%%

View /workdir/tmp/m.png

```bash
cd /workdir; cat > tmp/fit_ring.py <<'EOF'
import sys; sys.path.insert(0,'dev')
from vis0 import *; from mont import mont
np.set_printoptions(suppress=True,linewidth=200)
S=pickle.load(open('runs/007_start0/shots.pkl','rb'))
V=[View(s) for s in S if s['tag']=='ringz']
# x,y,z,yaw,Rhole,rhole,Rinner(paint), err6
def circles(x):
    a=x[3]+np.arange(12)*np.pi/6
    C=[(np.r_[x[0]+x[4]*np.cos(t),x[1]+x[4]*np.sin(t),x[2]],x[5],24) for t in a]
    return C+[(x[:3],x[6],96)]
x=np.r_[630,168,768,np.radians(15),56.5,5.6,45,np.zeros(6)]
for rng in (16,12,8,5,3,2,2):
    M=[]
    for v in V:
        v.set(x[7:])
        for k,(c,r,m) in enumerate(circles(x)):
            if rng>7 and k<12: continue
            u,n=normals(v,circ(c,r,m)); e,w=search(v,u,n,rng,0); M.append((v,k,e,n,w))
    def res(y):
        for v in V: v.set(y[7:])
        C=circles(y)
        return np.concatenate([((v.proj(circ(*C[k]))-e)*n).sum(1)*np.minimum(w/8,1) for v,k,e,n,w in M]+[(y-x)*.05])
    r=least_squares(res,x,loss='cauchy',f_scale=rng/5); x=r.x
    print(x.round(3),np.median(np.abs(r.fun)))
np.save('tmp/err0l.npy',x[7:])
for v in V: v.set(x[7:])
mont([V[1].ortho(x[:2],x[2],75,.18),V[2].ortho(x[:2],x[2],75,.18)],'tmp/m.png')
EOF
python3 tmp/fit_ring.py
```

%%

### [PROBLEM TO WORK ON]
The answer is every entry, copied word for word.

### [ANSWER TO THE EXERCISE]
View /workdir/tmp/m.png

```bash
cd /workdir; cat > tmp/fit_ring.py <<'EOF'
import sys; sys.path.insert(0,'dev')
from vis0 import *; from mont import mont
np.set_printoptions(suppress=True,linewidth=200)
S=pickle.load(open('runs/007_start0/shots.pkl','rb'))
V=[View(s) for s in S if s['tag']=='ringz']
# x,y,z,yaw,Rhole,rhole,Rinner(paint), err6
def circles(x):
    a=x[3]+np.arange(12)*np.pi/6
    C=[(np.r_[x[0]+x[4]*np.cos(t),x[1]+x[4]*np.sin(t),x[2]],x[5],24) for t in a]
    return C+[(x[:3],x[6],96)]
x=np.r_[630,168,768,np.radians(15),56.5,5.6,45,np.zeros(6)]
for rng in (16,12,8,5,3,2,2):
    M=[]
    for v in V:
        v.set(x[7:])
        for k,(c,r,m) in enumerate(circles(x)):
            if rng>7 and k<12: continue
            u,n=normals(v,circ(c,r,m)); e,w=search(v,u,n,rng,0); M.append((v,k,e,n,w))
    def res(y):
        for v in V: v.set(y[7:])
        C=circles(y)
        return np.concatenate([((v.proj(circ(*C[k]))-e)*n).sum(1)*np.minimum(w/8,1) for v,k,e,n,w in M]+[(y-x)*.05])
    r=least_squares(res,x,loss='cauchy',f_scale=rng/5); x=r.x
    print(x.round(3),np.median(np.abs(r.fun)))
np.save('tmp/err0l.npy',x[7:])
for v in V: v.set(x[7:])
mont([V[1].ortho(x[:2],x[2],75,.18),V[2].ortho(x[:2],x[2],75,.18)],'tmp/m.png')
EOF
python3 tmp/fit_ring.py
```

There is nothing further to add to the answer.